What is Data Science? Applying Analytics to Risk Management
Data Analytics and Data Management
What is Data Science?
Applying Data Analytics to Risk Management
Today, our customers face a diverse set of operational challenges. How do you know you're operating at maximum efficiency? Do you understand your risk profile? Are you minimizing exposure to accidents and disruptions? How can you be sure you're doing enough? The answer to those questions may lie within the data you already collect.
Historically, the methods developed for modeling risk and reliability issues had to be simplified; limited by computing power and the types and amount of data available for analysis. Today, traditional methods that use engineering models, actuarial science, and statistics are being enhanced with data science. But what exactly is data science?
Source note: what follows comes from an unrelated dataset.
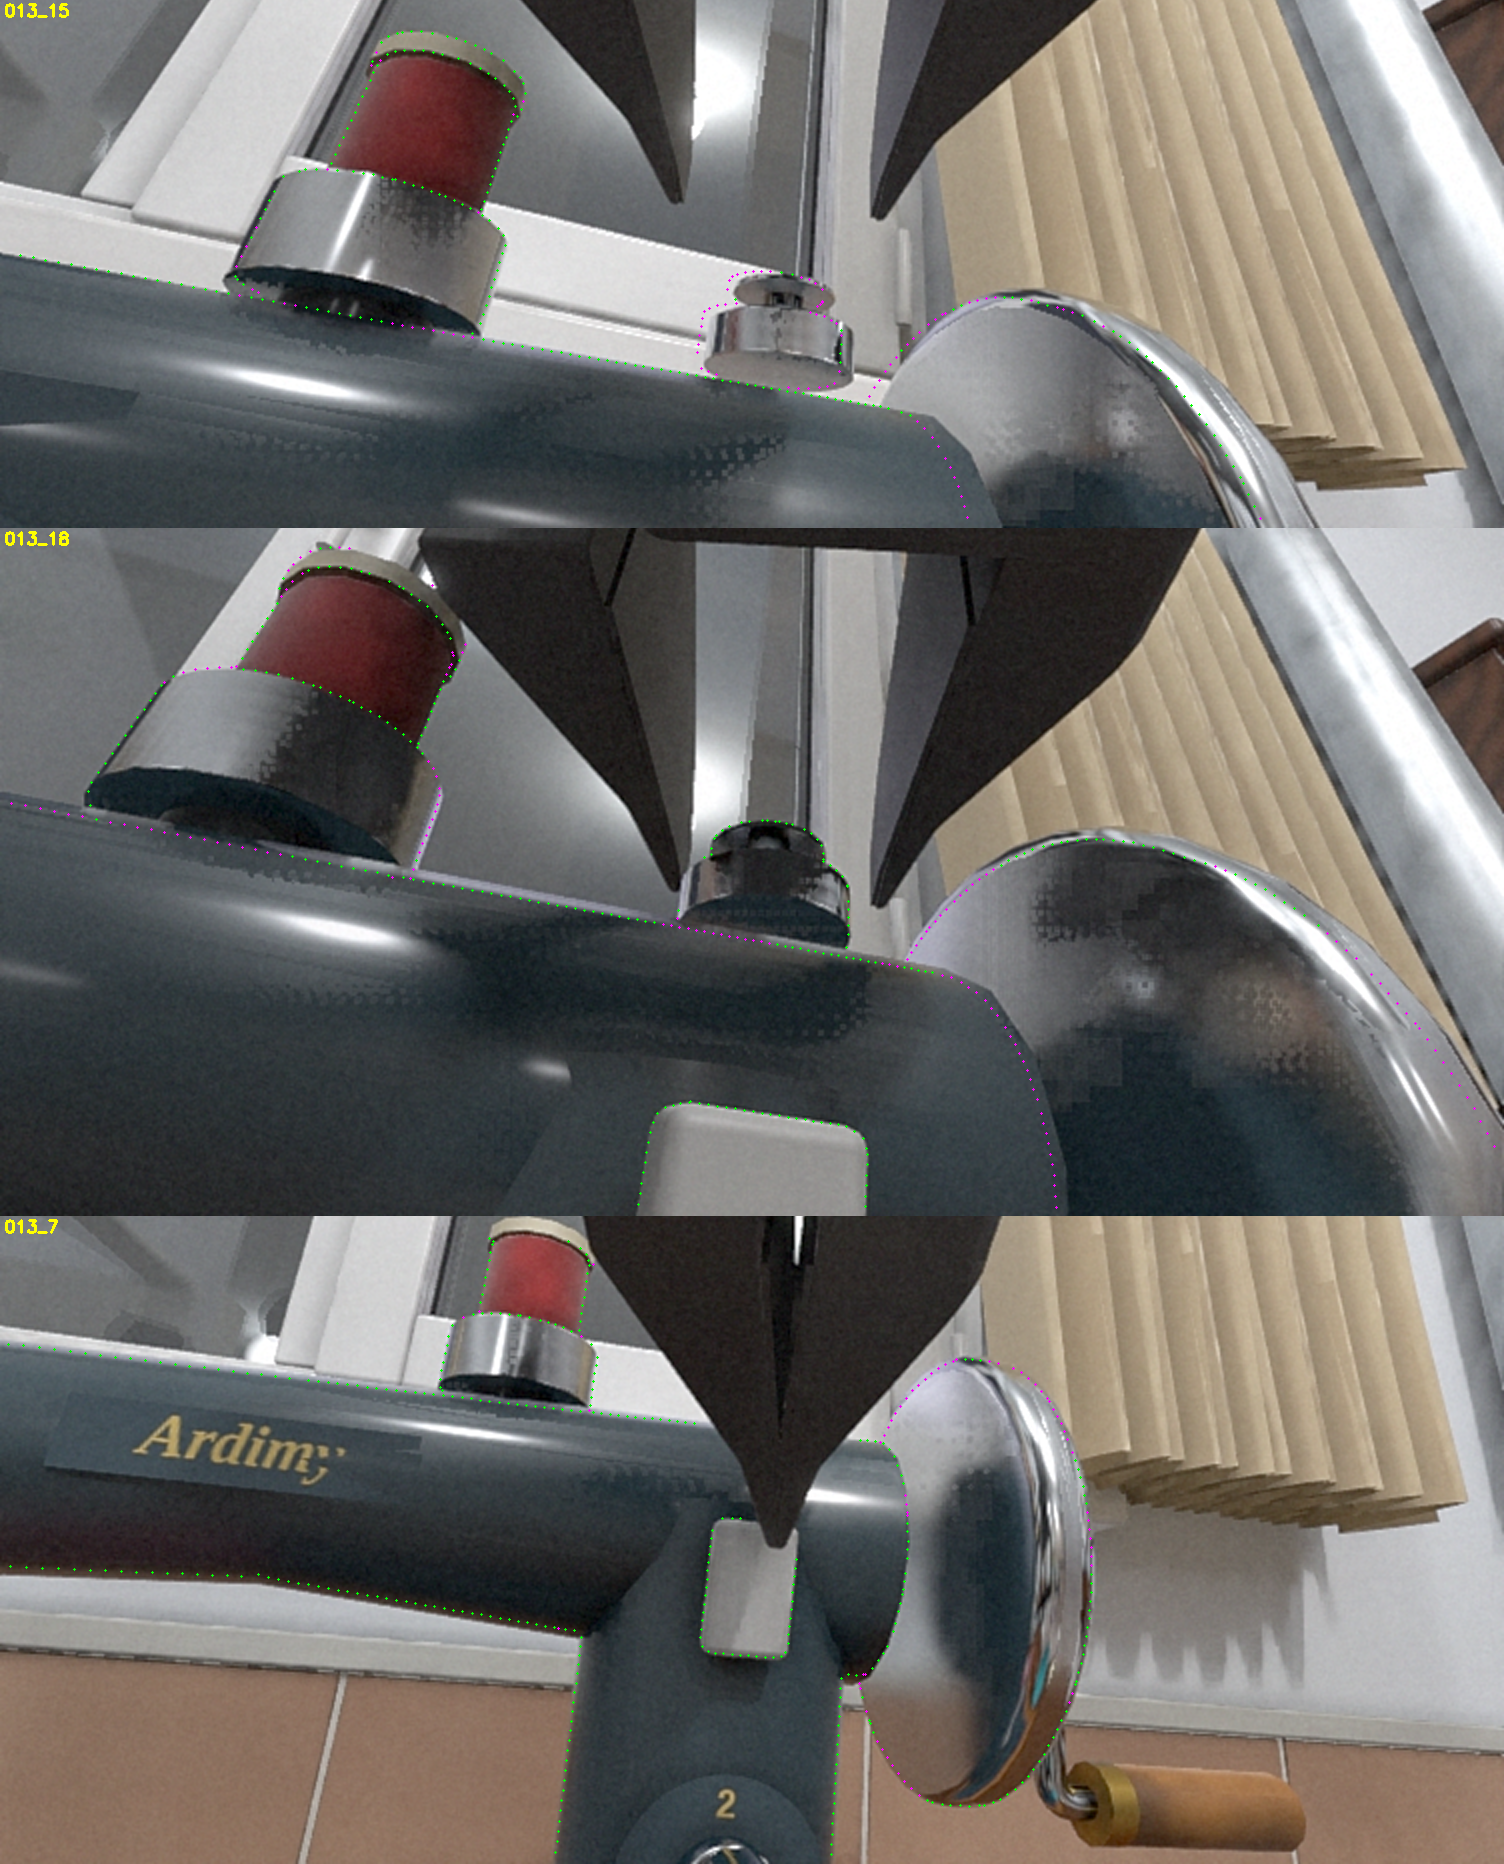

Simply put, data science uses methods, processes and systems to extract knowledge and insights from structured and unstructured datasets.
Our customers are collecting more data than ever before, and we now have the ability to gather, integrate and analyze the data far more efficiently and effectively. Our new tools allow us to perform analytics that uncover meaningful insights. Artificial Intelligence tools, such as image recognition and natural language processing, give us access to more varied types of data. Machine learning delivers faster and better predictions. And by using data visualization tools, we can quickly and easily connect the dots.
These tools are helping us reveal insights far beyond the data's original intended purposes, leading to a shift in thinking, from "Do I have the right data to answer the question?", to "What questions can I answer with the data I collect?" Ultimately, leveraging these tools allows us to more efficiently and effectively assess the risk and reliability issues that are most important to operational success—giving us confidence in managing industry's toughest operational challenges.